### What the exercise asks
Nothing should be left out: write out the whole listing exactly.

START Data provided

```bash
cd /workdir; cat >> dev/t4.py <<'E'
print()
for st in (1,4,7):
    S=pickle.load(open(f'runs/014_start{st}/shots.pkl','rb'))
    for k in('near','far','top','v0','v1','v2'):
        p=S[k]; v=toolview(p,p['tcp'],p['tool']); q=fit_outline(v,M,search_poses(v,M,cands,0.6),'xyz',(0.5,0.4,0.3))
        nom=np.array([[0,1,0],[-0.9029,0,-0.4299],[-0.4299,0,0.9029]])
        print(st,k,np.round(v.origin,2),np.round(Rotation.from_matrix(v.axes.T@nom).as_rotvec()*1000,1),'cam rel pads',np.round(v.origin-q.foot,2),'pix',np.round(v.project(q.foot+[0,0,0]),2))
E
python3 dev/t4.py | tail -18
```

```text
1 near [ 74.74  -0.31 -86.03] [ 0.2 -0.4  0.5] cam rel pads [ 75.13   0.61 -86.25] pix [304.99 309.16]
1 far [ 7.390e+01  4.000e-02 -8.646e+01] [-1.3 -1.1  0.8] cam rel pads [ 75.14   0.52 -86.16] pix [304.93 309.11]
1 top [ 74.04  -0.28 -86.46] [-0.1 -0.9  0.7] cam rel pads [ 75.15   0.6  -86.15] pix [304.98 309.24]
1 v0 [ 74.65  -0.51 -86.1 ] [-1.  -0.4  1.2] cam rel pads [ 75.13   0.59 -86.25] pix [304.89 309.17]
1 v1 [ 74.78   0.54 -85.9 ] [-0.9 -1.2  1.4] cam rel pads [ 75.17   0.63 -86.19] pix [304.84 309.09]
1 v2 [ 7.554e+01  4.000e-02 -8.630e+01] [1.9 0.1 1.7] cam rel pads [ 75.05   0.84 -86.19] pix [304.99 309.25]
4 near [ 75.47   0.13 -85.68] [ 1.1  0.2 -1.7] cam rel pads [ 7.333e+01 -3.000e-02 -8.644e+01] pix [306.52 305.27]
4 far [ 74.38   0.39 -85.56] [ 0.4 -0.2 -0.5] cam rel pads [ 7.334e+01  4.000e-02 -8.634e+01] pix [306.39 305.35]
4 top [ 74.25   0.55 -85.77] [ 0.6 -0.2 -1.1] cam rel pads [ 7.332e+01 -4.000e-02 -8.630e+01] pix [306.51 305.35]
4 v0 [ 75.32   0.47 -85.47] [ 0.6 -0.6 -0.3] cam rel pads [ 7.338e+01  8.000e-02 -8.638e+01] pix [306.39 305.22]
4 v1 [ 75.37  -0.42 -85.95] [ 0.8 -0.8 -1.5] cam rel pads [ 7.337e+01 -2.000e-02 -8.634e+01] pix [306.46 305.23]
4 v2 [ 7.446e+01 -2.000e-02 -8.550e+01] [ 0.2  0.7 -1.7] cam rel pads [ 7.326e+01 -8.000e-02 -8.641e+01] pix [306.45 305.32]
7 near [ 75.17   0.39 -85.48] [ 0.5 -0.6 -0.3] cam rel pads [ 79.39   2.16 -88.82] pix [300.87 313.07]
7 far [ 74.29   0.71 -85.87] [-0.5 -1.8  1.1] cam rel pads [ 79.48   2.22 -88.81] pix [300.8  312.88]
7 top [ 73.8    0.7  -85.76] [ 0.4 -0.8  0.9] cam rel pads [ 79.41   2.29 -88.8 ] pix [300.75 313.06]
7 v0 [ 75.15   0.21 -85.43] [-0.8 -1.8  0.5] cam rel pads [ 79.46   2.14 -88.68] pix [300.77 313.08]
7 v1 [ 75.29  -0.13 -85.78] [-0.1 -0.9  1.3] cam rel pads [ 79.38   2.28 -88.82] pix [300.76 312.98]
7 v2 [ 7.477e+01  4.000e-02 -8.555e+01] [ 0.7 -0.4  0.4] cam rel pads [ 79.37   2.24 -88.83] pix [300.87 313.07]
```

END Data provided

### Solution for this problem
```bash
cd /workdir; cat >> dev/t4.py <<'E'
print()
for st in (1,4,7):
    S=pickle.load(open(f'runs/014_start{st}/shots.pkl','rb'))
    for k in('near','far','top','v0','v1','v2'):
        p=S[k]; v=toolview(p,p['tcp'],p['tool']); q=fit_outline(v,M,search_poses(v,M,cands,0.6),'xyz',(0.5,0.4,0.3))
        nom=np.array([[0,1,0],[-0.9029,0,-0.4299],[-0.4299,0,0.9029]])
        print(st,k,np.round(v.origin,2),np.round(Rotation.from_matrix(v.axes.T@nom).as_rotvec()*1000,1),'cam rel pads',np.round(v.origin-q.foot,2),'pix',np.round(v.project(q.foot+[0,0,0]),2))
E
python3 dev/t4.py | tail -18
```

```text
1 near [ 74.74  -0.31 -86.03] [ 0.2 -0.4  0.5] cam rel pads [ 75.13   0.61 -86.25] pix [304.99 309.16]
1 far [ 7.390e+01  4.000e-02 -8.646e+01] [-1.3 -1.1  0.8] cam rel pads [ 75.14   0.52 -86.16] pix [304.93 309.11]
1 top [ 74.04  -0.28 -86.46] [-0.1 -0.9  0.7] cam rel pads [ 75.15   0.6  -86.15] pix [304.98 309.24]
1 v0 [ 74.65  -0.51 -86.1 ] [-1.  -0.4  1.2] cam rel pads [ 75.13   0.59 -86.25] pix [304.89 309.17]
1 v1 [ 74.78   0.54 -85.9 ] [-0.9 -1.2  1.4] cam rel pads [ 75.17   0.63 -86.19] pix [304.84 309.09]
1 v2 [ 7.554e+01  4.000e-02 -8.630e+01] [1.9 0.1 1.7] cam rel pads [ 75.05   0.84 -86.19] pix [304.99 309.25]
4 near [ 75.47   0.13 -85.68] [ 1.1  0.2 -1.7] cam rel pads [ 7.333e+01 -3.000e-02 -8.644e+01] pix [306.52 305.27]
4 far [ 74.38   0.39 -85.56] [ 0.4 -0.2 -0.5] cam rel pads [ 7.334e+01  4.000e-02 -8.634e+01] pix [306.39 305.35]
4 top [ 74.25   0.55 -85.77] [ 0.6 -0.2 -1.1] cam rel pads [ 7.332e+01 -4.000e-02 -8.630e+01] pix [306.51 305.35]
4 v0 [ 75.32   0.47 -85.47] [ 0.6 -0.6 -0.3] cam rel pads [ 7.338e+01  8.000e-02 -8.638e+01] pix [306.39 305.22]
4 v1 [ 75.37  -0.42 -85.95] [ 0.8 -0.8 -1.5] cam rel pads [ 7.337e+01 -2.000e-02 -8.634e+01] pix [306.46 305.23]
4 v2 [ 7.446e+01 -2.000e-02 -8.550e+01] [ 0.2  0.7 -1.7] cam rel pads [ 7.326e+01 -8.000e-02 -8.641e+01] pix [306.45 305.32]
7 near [ 75.17   0.39 -85.48] [ 0.5 -0.6 -0.3] cam rel pads [ 79.39   2.16 -88.82] pix [300.87 313.07]
7 far [ 74.29   0.71 -85.87] [-0.5 -1.8  1.1] cam rel pads [ 79.48   2.22 -88.81] pix [300.8  312.88]
7 top [ 73.8    0.7  -85.76] [ 0.4 -0.8  0.9] cam rel pads [ 79.41   2.29 -88.8 ] pix [300.75 313.06]
7 v0 [ 75.15   0.21 -85.43] [-0.8 -1.8  0.5] cam rel pads [ 79.46   2.14 -88.68] pix [300.77 313.08]
7 v1 [ 75.29  -0.13 -85.78] [-0.1 -0.9  1.3] cam rel pads [ 79.38   2.28 -88.82] pix [300.76 312.98]
7 v2 [ 7.477e+01  4.000e-02 -8.555e+01] [ 0.7 -0.4  0.4] cam rel pads [ 79.37   2.24 -88.83] pix [300.87 313.07]
```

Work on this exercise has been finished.